Pengesahan RAPBD DKI Terlambat
Abraham
Fanggidae ; Widyaiswara Utama Pusdiklat
Kesejahteraan Sosial, Kementerian Sosial, Jakarta
|
KORAN
JAKARTA, 29 Januari 2014
Akhirnya, Rancangan Anggaran
Pendapatan dan Belanja Daerah (RAPBD) Provinsi DKI dengan nilai total 72
triliun rupiah disahkan pada 22 Januari. APBD naik 21, 9 triliun dari 50, 1
triliun rupiah, menurut APBD Perubahan Tahun Anggaran 2013.
Sebelum pengesahan, Gubernur
Jokowi sempat ditegur Menteri Dalam Negeri, Gamawan Fauzi, yang mengingatkan
keterlambatan pengesahan anggaran melanggar Peraturan Pemerintah (PP) Nomor
58/2005. APBD harusnya disahkan sebulan sebelum tahun anggaran baru berjalan.
Pembahasan sebagai pekerjaan
rutin setiap tahun sehingga keterlambatan RAPBD Tahun Anggaran 2013 dan 2014
menjadi pertanyaan besar. Harusnya pembahasan RAPBD selesai tepat waktu. Muncul
berbagai interpretasi tentang keterlambatan pengesahan, di antaranya DPRD
sengaja memosisikan menjadi "batu sandungan" pemprov.
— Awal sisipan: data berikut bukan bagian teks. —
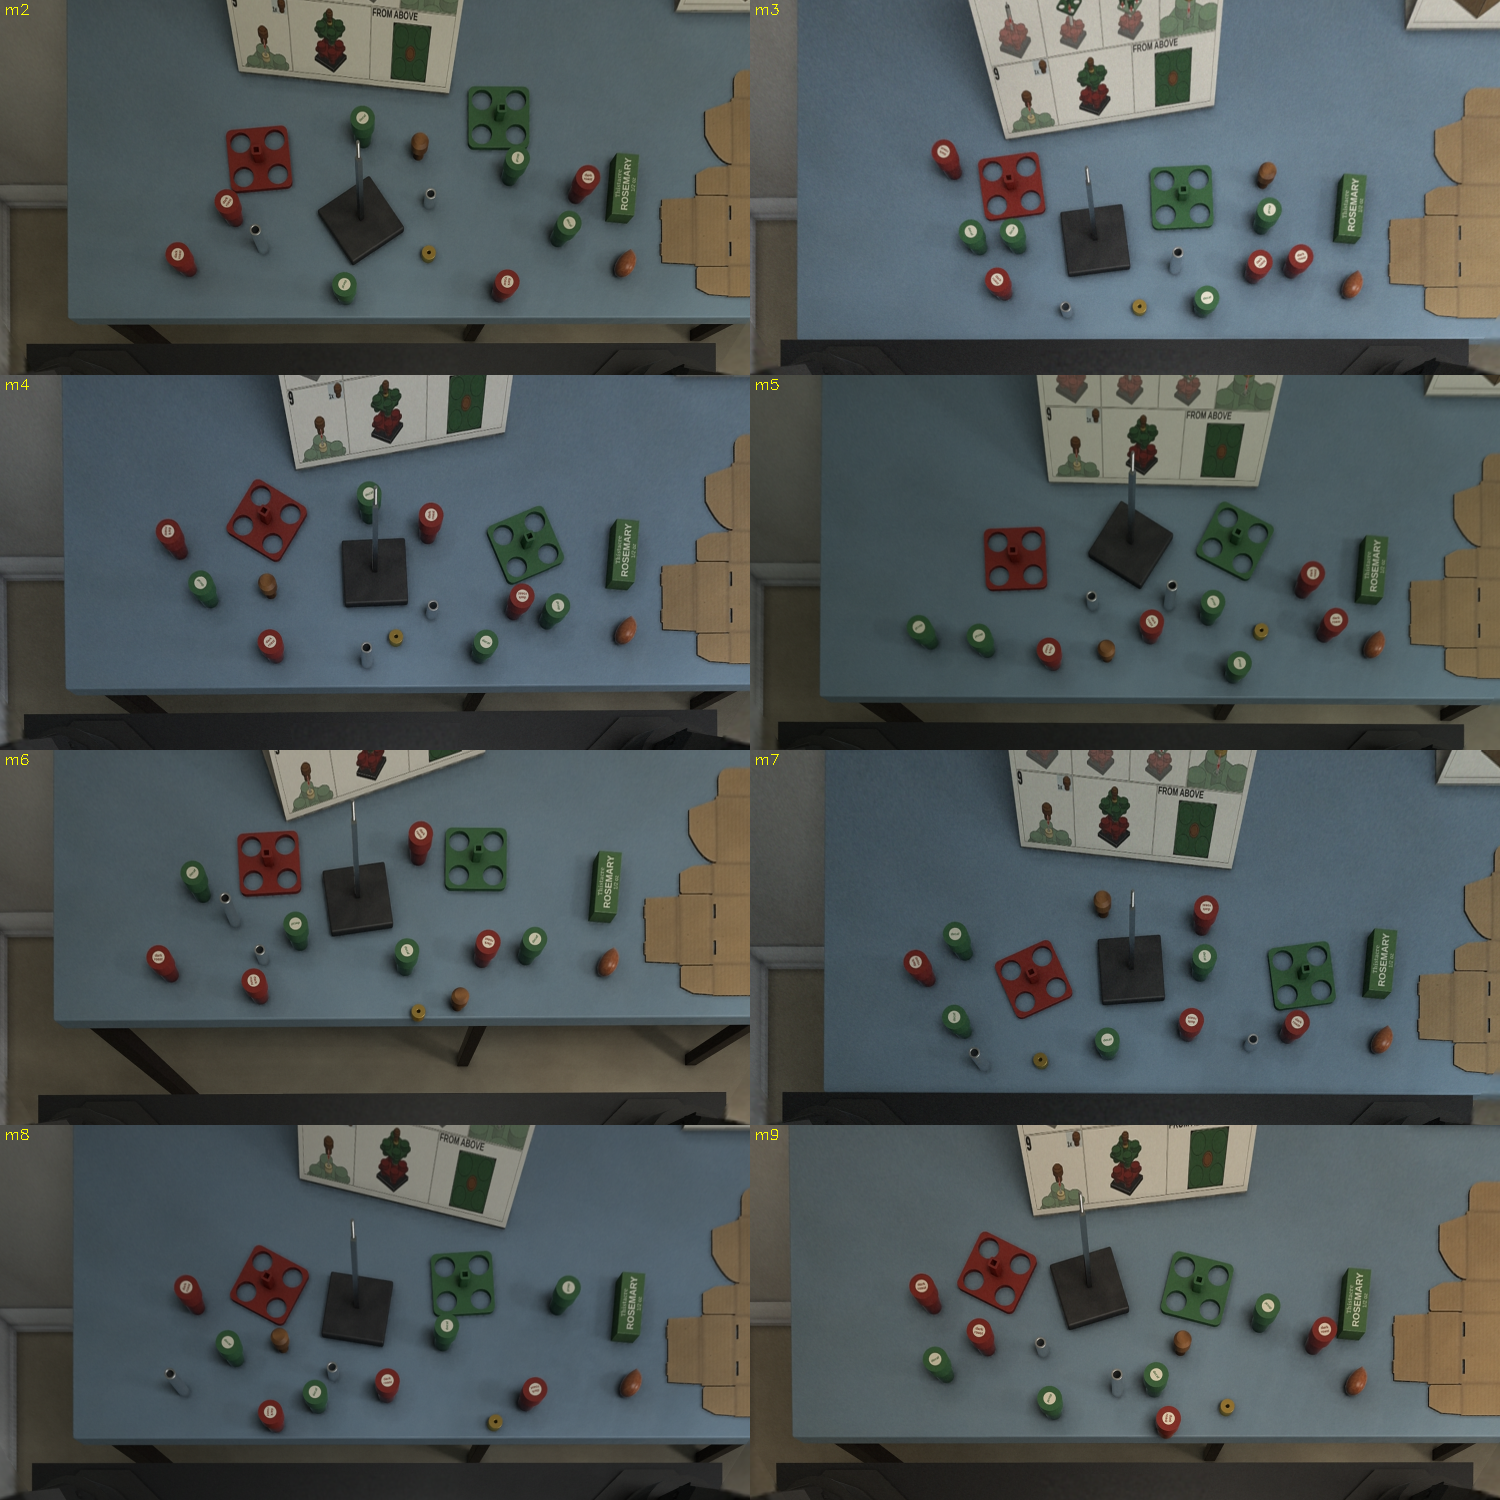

Ada kecenderungan lembaga tidak
mau tunduk pada pimpinan lain, walau melawan peraturan formal, bahkan
mengganggu kepentingan masyarakat luas.
Wakil rakyat sadar, dana APBD
untuk membangun Jakarta. Dasar pemikiran ini harusnya memberi motivasi besar
untuk bekerja keras mengejar tenggat.
Semestinya anggota DPRD DKI tidak
berleha-leha sehingga tenggat terlewati.
Wakil rakyat tahu, pengesahan
APBD lewat Januari disanksi pembayaran dana alokasi umum (DAU) Februari
ditunda. Jika molor dan dikenakan sanksi seperti itu, yang rugi juga warga
yang harus menikmati DAU.
Bagi Pemprov DKI, APBD untuk
membenahi banyak bidang krusial yang urgen seperti penanggulangan banjir,
pendidikan, kesehatan. Pemprov tidak bisa berbelanja pembangunan
infrastruktur, membeli obat-obatan, memajukan pendidikan secara cepat, tanpa
dana APBD.
Sikap wakil rakyat DKI ini
aneh. Jika SKPD Provinsi DKI berkinerja rendah, wakil rakyat mengeluh.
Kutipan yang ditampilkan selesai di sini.